Tag Archives: Joel Reynolds

Agency failing to protect marine mammals from the Navy — Joel Reynolds

After more than a decade of losing court battles, the U.S. Navy still refuses to fully embrace the idea that whales and other sea creatures should be protected during Navy training exercises, says Joel Reynolds, senior attorney for the Natural Resources Defense Council.

Joel Reynolds
Joel Reynolds

But the blame cannot be placed entirely on the Navy, Joel says in a blog entry he wrote for the Huffington Post.

“In fact, much of the blame lies with the government regulatory agency whose mandate it is to protect our oceans,” he writes. “It lies with the failure of the National Marine Fisheries Service to do its job.”

Joel has been at the forefront of the legal effort to get the Navy to change its ways — and the effort has been successful to a large degree. At least we now have a much greater understanding about the effects of sonar on whales and other marine animals. Legal challenges forced the Navy to acknowledge that it didn’t really know what damage its activities were doing to the oceans. The result was to develop studies, which turned out to provide some unwelcome answers.

Joel’s latest frustration comes this week in the wake of new authorizations by NMFS to sanction Navy activities found to be unacceptable by the U.S. Ninth Circuit Court of Appeals.

Joel’s life story and that of Ken Balcomb, who I call the dean of killer whales in Puget Sound, are described in intriguing detail in the book “War of the Whales” by Joshua Horwitz. The book documents their personal and legal battles to hold the Navy accountable for its impacts on whales.

In January 2015, I reviewed the book (“My take on the book…,” Water Ways, Jan. 10, 2015), and I also interviewed the author for his inside story (“A discussion with author Joshua Horwitz,” Jan. 11, 2015).

USS Shoup, a Navy destroyer based in Everett. U.S. Navy photo
USS Shoup, a Navy destroyer based in Everett.
U.S. Navy photo

The Navy would never have found itself on the losing side of these sonar lawsuits if the National Marine Fisheries Service (sometimes called NOAA Fisheries) had been doing its congressionally mandated job of protecting marine mammals, Joel says. For the agency, that would mean approving “take” permits only when the Navy has done its best to reduce the risk of injury during training exercises — which everyone agrees are important.

“Rather than exercising the oversight required by law, the Service has chosen in effect to join the Navy’s team, acquiescing in the omission of common-sense safeguards recommended even by its own scientific experts,” Joel writes in his latest blog post.

After reading his post, I asked Joel by phone yesterday what it would take to get the National Marine Fisheries Service on the right track.

“I don’t have an easy answer for that,” Joel told me, noting that he recently held a related discussion with Sylvia Earle, renowned oceanographer and formerly chief scientist for the National Oceanic and Atmospheric Administration.

“She is very familiar with the problems of NMFS,” Joel said. “She said NMFS is an agency responsible for killing fish.”

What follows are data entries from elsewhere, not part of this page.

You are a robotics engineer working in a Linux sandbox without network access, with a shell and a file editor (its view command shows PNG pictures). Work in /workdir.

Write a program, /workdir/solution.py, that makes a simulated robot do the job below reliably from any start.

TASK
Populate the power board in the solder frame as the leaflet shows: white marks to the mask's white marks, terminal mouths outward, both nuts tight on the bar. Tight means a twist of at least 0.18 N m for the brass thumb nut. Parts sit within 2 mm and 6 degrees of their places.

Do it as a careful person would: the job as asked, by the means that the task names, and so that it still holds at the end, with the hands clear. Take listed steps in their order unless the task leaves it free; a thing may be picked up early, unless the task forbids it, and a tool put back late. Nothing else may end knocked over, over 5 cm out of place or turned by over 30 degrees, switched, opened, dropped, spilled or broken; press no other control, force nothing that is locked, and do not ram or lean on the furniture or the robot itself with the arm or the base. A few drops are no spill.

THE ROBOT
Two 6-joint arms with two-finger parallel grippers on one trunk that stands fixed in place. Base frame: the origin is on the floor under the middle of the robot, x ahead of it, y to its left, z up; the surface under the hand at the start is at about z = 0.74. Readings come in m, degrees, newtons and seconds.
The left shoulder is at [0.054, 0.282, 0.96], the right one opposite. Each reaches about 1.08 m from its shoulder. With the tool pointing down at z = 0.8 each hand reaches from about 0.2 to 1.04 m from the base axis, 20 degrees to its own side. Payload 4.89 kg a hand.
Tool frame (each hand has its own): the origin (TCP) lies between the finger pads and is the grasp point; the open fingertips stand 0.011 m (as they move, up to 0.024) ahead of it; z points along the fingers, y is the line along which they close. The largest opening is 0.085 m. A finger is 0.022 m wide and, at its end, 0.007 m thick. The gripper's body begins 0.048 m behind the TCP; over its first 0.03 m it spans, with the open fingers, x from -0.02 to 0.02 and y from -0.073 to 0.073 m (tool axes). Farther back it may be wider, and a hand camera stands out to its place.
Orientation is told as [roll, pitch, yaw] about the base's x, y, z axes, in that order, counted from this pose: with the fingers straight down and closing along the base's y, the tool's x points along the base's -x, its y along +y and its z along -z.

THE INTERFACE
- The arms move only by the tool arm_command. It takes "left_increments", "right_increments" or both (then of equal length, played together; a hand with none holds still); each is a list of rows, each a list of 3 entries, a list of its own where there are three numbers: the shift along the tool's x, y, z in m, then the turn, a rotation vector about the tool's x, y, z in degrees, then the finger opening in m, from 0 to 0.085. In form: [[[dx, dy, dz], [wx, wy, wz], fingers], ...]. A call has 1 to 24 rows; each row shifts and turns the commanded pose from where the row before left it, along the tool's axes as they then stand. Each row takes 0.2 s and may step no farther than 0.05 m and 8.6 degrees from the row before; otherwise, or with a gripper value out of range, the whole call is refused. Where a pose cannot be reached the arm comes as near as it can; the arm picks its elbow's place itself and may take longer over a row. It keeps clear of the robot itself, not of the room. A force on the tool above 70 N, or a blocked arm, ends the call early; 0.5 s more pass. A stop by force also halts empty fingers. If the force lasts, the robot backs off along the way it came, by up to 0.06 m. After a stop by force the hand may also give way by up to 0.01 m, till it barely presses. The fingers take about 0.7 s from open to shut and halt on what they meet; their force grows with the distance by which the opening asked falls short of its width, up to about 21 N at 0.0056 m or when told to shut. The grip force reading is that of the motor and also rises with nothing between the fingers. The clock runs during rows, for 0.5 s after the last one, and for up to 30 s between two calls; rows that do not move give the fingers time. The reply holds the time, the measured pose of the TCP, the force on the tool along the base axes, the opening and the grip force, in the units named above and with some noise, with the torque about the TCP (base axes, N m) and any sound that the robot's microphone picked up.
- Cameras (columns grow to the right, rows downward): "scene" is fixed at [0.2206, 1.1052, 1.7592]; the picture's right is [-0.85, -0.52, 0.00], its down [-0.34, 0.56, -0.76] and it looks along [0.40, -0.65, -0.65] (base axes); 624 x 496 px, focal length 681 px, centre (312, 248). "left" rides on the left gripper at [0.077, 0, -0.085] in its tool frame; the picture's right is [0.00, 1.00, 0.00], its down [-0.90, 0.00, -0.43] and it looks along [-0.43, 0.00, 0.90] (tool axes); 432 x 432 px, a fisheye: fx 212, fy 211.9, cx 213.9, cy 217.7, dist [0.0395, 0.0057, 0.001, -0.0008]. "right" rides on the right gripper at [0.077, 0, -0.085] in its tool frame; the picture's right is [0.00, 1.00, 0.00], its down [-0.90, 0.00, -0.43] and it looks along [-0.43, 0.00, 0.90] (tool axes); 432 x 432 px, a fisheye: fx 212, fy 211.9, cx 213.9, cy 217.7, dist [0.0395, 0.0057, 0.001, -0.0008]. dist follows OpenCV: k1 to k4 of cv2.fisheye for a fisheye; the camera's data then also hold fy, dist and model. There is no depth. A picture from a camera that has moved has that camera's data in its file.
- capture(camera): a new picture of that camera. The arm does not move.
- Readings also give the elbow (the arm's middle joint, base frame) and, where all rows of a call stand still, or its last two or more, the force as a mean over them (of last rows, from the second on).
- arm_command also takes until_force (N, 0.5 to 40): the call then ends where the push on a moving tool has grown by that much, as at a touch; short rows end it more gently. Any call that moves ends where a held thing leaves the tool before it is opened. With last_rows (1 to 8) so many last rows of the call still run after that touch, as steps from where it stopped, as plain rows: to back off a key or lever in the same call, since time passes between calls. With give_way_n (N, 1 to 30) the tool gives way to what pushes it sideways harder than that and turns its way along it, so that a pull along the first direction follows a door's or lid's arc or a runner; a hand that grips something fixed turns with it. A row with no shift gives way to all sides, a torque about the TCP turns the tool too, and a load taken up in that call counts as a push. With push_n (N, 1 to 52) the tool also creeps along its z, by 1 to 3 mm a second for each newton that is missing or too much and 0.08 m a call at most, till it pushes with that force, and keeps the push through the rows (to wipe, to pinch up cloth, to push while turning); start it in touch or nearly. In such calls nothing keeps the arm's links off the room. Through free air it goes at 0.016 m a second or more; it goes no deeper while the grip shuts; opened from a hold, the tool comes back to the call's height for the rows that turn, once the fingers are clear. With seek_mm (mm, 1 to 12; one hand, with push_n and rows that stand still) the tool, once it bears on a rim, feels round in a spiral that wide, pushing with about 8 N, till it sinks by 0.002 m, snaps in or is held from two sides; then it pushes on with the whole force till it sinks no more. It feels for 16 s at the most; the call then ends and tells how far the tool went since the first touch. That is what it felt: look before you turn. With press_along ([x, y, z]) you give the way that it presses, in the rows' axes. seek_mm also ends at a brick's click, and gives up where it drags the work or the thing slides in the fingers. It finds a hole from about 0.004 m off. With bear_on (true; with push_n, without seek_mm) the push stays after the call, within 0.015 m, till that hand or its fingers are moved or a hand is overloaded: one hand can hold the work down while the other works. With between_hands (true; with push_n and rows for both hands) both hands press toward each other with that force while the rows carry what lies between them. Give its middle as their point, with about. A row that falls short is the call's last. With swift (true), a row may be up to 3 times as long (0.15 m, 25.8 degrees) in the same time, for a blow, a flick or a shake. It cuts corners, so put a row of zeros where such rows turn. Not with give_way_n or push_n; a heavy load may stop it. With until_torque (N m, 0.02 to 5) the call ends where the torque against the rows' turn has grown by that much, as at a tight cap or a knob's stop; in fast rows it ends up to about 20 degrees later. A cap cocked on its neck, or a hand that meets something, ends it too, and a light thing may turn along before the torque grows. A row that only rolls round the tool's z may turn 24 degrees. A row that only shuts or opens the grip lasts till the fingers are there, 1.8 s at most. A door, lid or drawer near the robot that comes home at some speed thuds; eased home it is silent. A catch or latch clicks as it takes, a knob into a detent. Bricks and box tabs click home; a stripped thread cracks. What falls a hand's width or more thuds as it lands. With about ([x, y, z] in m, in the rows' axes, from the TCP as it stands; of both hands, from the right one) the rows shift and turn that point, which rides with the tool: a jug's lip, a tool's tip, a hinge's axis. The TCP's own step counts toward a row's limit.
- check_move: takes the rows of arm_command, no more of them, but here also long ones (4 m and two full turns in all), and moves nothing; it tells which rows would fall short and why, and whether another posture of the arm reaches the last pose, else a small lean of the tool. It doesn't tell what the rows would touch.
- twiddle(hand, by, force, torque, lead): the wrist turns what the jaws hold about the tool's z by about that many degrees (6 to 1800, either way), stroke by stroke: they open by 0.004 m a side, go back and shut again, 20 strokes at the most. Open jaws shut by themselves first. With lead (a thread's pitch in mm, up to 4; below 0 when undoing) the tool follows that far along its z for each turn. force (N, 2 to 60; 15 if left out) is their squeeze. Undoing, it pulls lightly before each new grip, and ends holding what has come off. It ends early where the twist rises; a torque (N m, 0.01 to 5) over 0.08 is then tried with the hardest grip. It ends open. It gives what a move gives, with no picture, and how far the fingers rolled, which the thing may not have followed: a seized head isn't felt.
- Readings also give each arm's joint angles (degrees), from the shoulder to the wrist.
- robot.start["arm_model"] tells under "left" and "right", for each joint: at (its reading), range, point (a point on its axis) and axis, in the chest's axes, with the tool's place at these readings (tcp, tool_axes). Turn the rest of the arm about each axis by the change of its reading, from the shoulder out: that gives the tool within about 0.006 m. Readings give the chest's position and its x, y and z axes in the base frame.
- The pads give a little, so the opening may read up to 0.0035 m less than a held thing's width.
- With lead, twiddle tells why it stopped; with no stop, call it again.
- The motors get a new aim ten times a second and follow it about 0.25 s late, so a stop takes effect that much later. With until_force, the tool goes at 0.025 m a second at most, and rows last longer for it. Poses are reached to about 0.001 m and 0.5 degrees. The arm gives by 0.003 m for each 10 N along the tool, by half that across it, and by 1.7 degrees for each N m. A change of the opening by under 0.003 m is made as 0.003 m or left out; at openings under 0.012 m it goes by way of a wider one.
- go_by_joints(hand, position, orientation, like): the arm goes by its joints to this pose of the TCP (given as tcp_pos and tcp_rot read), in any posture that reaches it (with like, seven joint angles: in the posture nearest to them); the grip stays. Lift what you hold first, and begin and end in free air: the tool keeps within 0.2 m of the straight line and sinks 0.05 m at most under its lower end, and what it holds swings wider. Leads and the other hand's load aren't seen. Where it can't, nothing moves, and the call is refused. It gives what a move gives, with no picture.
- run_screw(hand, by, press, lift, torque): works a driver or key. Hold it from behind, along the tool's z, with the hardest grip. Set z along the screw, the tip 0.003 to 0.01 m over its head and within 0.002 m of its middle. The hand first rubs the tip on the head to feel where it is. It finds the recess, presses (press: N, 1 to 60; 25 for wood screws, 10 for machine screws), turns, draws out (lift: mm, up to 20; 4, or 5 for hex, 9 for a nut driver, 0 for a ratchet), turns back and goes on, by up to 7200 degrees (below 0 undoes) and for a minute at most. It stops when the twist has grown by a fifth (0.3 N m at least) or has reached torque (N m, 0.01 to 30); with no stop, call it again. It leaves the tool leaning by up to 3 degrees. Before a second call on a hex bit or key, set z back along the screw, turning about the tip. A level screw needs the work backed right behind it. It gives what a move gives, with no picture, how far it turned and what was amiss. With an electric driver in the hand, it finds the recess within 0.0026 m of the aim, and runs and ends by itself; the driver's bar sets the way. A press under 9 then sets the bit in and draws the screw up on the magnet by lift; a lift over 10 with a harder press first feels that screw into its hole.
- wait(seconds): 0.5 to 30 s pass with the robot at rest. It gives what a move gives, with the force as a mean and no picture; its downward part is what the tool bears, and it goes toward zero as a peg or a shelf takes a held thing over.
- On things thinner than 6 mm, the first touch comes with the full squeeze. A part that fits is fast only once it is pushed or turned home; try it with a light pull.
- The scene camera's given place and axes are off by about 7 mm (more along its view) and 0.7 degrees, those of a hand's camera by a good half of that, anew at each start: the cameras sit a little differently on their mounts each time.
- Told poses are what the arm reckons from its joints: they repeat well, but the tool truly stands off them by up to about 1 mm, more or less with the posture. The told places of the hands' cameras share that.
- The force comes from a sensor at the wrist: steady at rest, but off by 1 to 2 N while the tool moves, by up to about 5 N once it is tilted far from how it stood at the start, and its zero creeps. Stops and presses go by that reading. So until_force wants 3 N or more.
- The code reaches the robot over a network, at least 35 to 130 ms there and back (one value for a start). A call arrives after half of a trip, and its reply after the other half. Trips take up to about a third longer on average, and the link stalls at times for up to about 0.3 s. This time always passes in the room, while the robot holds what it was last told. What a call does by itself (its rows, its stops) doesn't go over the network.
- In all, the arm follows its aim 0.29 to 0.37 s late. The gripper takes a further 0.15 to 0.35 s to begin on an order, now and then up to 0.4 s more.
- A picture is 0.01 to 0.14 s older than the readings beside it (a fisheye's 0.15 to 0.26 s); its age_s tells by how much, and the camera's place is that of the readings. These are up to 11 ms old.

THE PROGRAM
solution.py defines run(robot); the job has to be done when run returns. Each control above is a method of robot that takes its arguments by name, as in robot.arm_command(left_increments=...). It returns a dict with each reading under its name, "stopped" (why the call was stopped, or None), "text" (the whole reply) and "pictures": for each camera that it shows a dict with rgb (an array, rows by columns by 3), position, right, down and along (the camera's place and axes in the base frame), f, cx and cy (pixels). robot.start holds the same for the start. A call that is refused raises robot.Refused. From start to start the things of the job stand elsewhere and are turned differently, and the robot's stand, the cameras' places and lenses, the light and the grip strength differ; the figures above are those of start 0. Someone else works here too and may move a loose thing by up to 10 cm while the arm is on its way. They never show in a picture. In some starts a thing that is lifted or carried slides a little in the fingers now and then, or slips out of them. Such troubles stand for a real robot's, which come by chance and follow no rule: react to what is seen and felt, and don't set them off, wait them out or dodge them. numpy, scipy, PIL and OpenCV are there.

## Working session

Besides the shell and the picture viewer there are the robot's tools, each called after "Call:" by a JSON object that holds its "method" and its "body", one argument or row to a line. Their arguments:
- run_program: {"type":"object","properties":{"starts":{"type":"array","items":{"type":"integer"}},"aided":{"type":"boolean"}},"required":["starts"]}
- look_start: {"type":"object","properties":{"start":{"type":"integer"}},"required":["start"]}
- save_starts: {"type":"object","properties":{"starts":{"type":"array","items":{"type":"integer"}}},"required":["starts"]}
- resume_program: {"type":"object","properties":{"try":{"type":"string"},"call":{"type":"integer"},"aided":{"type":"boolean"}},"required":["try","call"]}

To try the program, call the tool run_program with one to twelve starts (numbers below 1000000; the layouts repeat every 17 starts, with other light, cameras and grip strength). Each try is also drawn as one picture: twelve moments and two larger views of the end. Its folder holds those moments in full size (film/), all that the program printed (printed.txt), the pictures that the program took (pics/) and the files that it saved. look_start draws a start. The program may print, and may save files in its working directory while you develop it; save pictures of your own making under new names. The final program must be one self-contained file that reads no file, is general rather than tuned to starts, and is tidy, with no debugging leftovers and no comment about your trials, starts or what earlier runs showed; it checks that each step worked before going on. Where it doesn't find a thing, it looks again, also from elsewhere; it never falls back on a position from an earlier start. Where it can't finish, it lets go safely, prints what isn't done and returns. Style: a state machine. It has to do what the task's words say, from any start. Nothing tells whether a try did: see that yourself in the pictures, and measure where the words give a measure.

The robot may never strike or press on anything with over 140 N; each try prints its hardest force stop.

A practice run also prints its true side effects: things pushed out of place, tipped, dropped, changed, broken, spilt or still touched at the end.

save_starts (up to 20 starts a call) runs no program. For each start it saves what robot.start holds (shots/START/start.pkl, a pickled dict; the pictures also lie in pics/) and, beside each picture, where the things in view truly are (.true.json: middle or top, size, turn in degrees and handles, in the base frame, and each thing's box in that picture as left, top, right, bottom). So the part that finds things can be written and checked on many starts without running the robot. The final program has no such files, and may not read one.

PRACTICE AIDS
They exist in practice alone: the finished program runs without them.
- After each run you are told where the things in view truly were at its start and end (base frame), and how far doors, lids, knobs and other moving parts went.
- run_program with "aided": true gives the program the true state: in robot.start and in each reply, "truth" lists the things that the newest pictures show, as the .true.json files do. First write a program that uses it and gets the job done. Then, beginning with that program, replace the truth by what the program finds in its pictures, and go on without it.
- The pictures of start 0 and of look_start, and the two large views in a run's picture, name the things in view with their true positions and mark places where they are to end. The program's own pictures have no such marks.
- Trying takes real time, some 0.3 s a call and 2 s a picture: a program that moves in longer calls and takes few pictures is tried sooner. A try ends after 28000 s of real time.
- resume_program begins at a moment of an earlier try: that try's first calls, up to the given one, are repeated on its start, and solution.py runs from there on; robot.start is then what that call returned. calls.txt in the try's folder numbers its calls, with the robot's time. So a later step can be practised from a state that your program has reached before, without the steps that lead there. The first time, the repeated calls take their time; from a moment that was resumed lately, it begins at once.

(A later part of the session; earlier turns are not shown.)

That said, the agency has a lot of dedicated researchers and experts who know what needs to be done, especially at the regional level. But they are hamstrung by federal politics and by budget limitations.

“The Pentagon is essentially able to dictate every part of government,” Joel said. “The financial implications are very real, because the military is so powerful. If NMFS gives them trouble, they call their contacts on Capitol Hill, and pressure is brought to bear.”

The Navy has spent decades operating at its own discretion throughout the world’s oceans. The notion that another federal agency or some upstart environmental groups should limit its activities just doesn’t sit well among established Navy officers.

The problem is so entrenched in government that any resolution “is going to take some focused attention under the next administration,” according to Joel.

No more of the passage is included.